To calculate the conc of the resulting solution we apply the dilution principle

n=cv

C1V1=C2V2

C1=conc of stock solution=0.163M

V1=4mL

V2=275ml(final volume)

by making 'C2" the subject C2=0.163×4/275

=0.0024M

by applying the formular for calculating molar conc of a solution,we can calculate the mass of CO(NO3)2 in the reulting solution

molar conc=mass/molar mass ×1000(L)/vol(mL)

mass=0.0024×182.943×275/1000

=0.1193g

Mass of CO(NO3)2  in the resulting solution=0.1199g

since CO+(NO3)2=CO(NO3)2

Percentage by mass of (NO3)2 in CO(NO3)2=(NO3)2/CO(NO3)2

=124/182.943×100

=67.8%

it means 67.8% of 0.1193g is the mass of (NO3)2=0.678×0.1199

=0.081g

pstnonsonjoku

The mass of NO3 ion present in the final solution  is 0.14 g.

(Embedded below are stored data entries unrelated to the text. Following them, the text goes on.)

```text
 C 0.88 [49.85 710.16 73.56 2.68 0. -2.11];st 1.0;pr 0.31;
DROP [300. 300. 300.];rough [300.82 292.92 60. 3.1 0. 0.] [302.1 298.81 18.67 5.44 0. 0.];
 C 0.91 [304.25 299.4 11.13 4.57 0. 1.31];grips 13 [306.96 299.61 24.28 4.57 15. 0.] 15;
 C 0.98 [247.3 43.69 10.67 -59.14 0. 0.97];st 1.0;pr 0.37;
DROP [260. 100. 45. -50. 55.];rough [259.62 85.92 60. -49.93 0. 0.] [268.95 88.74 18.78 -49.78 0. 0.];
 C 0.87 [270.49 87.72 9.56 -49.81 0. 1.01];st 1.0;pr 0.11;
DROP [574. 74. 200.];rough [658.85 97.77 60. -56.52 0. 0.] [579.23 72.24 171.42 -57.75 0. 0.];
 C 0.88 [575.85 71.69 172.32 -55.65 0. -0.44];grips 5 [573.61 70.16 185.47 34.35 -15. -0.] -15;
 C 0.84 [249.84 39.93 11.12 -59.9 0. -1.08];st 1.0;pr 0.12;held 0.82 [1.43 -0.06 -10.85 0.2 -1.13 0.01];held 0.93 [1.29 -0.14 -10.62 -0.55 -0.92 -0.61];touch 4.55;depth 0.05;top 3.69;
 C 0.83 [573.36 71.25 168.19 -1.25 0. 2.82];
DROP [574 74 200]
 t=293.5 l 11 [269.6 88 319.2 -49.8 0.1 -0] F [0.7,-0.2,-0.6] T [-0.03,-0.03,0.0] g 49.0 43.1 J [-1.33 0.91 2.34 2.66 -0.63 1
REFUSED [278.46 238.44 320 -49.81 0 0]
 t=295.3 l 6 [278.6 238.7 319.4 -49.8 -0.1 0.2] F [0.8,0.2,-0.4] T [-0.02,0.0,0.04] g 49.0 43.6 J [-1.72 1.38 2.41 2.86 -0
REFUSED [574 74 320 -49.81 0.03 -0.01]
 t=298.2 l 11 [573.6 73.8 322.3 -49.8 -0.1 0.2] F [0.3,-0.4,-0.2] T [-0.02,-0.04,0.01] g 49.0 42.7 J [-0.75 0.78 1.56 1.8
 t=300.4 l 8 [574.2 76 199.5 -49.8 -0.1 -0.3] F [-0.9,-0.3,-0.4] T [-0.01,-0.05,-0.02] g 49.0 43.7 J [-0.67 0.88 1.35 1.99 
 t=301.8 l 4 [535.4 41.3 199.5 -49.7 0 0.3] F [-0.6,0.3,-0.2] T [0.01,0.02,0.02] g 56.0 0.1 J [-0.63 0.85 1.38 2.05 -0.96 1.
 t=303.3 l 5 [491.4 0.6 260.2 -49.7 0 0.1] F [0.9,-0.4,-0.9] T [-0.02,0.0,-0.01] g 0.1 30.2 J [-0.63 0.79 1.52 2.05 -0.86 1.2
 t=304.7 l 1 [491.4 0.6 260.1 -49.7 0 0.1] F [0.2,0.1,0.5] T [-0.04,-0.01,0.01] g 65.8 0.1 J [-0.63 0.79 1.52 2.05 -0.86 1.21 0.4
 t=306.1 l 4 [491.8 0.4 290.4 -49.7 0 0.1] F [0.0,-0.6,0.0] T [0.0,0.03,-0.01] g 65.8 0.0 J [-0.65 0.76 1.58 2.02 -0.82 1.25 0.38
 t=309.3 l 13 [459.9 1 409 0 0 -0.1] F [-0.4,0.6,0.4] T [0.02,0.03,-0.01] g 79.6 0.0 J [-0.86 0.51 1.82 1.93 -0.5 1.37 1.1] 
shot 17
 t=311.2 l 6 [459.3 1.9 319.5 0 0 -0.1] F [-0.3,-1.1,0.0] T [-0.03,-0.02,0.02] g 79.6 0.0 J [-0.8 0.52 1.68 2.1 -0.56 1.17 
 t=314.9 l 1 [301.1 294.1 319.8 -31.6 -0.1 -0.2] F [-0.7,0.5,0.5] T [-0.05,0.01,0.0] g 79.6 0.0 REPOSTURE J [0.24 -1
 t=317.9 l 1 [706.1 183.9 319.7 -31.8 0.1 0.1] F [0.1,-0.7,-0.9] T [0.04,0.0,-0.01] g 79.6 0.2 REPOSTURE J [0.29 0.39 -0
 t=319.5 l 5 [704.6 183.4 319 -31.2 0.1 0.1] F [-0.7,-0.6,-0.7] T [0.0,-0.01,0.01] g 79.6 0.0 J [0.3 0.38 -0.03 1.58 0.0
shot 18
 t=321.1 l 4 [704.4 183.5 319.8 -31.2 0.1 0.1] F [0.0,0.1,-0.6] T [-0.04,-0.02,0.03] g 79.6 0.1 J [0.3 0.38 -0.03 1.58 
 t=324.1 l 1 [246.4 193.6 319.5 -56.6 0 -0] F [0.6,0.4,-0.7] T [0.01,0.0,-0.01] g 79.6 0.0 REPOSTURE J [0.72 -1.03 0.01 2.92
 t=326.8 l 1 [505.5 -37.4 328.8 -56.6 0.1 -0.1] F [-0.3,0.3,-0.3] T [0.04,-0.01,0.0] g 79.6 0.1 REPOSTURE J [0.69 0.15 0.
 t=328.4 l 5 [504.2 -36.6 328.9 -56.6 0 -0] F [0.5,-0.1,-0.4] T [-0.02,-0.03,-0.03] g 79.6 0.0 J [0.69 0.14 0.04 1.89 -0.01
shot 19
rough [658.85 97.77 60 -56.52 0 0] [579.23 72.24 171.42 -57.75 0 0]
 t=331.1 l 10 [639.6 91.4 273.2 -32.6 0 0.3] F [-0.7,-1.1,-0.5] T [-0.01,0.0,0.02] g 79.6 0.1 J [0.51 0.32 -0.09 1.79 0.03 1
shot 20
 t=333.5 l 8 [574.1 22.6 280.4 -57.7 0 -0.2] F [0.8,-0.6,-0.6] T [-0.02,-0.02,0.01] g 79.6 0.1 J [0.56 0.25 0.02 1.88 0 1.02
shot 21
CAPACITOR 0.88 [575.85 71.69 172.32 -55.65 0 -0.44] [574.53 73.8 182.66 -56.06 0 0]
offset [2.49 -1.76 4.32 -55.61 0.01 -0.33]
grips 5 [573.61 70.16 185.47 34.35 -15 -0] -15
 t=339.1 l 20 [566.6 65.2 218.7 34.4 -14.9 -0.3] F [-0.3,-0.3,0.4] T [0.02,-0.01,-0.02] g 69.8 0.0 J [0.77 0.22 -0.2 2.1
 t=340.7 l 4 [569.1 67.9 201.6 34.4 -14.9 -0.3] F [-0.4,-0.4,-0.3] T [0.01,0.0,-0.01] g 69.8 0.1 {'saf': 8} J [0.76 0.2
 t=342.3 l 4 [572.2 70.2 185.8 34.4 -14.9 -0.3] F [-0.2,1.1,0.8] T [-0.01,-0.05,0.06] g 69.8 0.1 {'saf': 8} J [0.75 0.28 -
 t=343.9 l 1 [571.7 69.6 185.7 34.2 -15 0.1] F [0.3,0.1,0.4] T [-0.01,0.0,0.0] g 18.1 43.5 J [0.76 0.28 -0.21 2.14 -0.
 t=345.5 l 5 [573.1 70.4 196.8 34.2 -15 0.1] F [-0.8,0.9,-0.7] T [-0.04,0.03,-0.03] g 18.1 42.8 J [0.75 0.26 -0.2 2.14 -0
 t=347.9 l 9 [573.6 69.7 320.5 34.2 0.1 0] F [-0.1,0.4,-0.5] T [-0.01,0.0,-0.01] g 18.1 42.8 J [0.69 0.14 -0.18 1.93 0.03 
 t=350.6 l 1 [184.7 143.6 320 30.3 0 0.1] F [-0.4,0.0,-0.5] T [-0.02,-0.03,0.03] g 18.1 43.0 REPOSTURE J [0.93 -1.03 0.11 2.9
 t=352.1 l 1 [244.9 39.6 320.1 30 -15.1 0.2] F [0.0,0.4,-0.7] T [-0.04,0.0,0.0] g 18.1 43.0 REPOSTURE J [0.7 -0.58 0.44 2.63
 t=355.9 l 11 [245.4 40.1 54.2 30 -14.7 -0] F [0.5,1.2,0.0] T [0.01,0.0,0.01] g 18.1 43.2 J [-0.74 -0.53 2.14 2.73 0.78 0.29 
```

Molar mass of Co(NO3)2 = 183 g/mol

Number of moles of Co(NO3)2 =  3.00 g/183 g/mol = 0.016 moles

Concentration of  Co(NO3)2 = number of moles / volume

Concentration of  Co(NO3)2 = 0.016 moles /0.1 L = 0.16 M

From the dilution formula;

C1V1 =C2V2

C1 = 0.16 M

C2 = ?

V1 =  4.00 mL

V2 = 275. mL

C2 = C1V1 /V2

C2 = 0.16 M × 4.00 mL/275. mL

C2 = 0.0023 M

Molar mass of NO3 ion = 62 g/mol

Mass of NO3 ion = 0.0023 M × 62 g/mol

Mass of NO3 ion = 0.14 g

The mass of NO3 ion present in the final solution is  0.14 g.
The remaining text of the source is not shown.